Does SLURM remember loaded modules if I close my terminal while some jobs are still pending?

Here is the scenario:
In order to have my jobs run properly, I need to load a specific module.
Say, I load the module, then run a script that will submit several jobs at once, and within those jobs, I have code that depends on that specific module. Some of the jobs start running right away and some become pending. Therefore, not all the jobs have begun running during this session (when I have loaded the module).
So:
If I close the terminal - and therefore terminate the session that has the loaded module - while some jobs are still pending, will SLURM remember the environment when those jobs were submitted? i.e., will it know that when those jobs submit and that code runs, it was intended to be run with that module loaded?

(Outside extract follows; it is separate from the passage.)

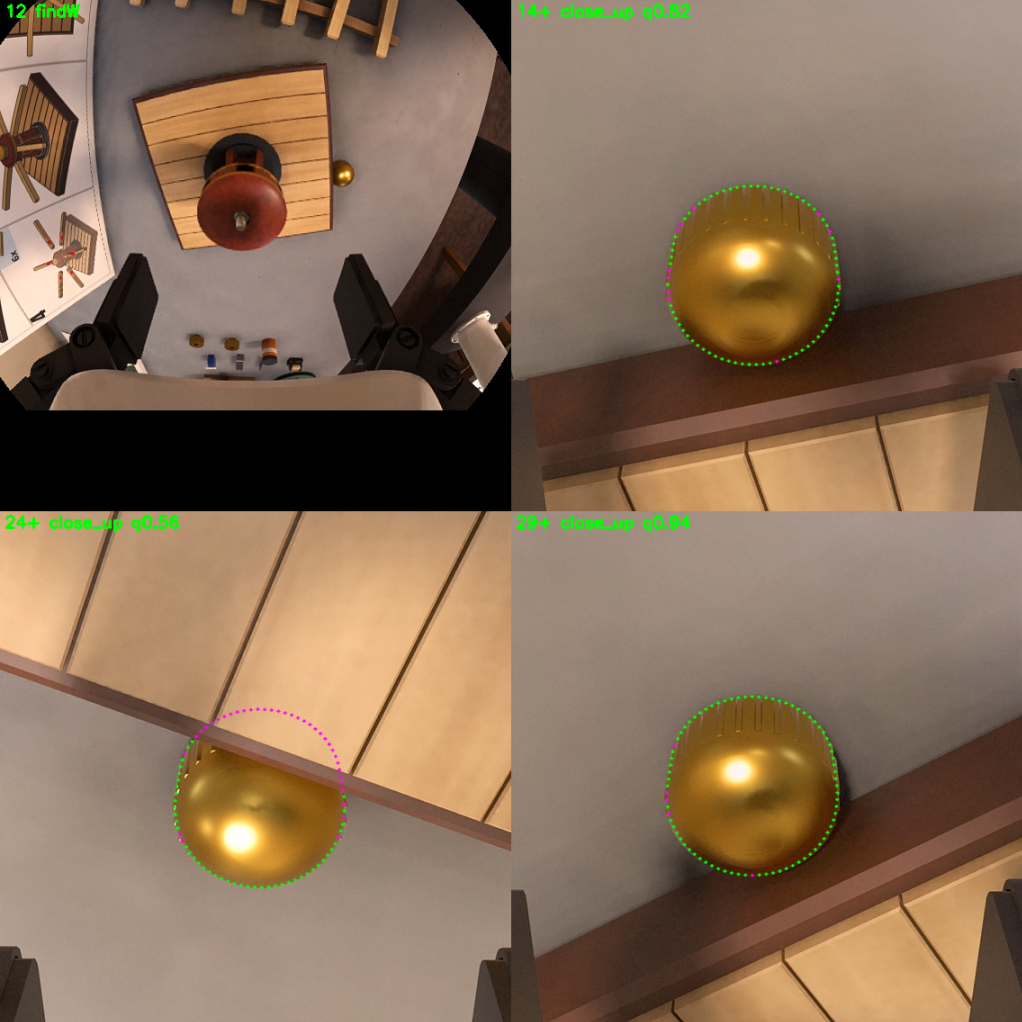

I ask because I did not want to load the module in each script within each job, I wanted to do it once, and so now, I am sitting waiting for jobs to submit, but I’m wondering if I need to keep my machine on with that terminal open until all jobs are submitted.

Aaron,
When you submit jobs to compute nodes via SLURM, you should ensure that the executables will run on those nodes with the complete environment needed to work correctly, independent of one another and your login session. This means that you should load all the necessary modules, and specify any other environment variables in your SLURM jobscript accordingly. Doing so will ensure that you can logout from your login node after you have submitted your jobs and know that they will run with the environment they need.

  • Derek
1 Like

Once a job is submitted, the environment is set and will only be altered by whatever is included in the submit script when the job starts on the node. Once the sbatch command completes and returns a job number then there is no longer any dependency on the environment of the parent shell. This is sensible if you think about it as otherwise, you could screw up pending jobs just by changing your environment in your login session. Derek is correct that best practice is probably to completely define the environment in the slurm script and use #SBATCH --export=NONE to minimize the environment that gets inherited from the parent session.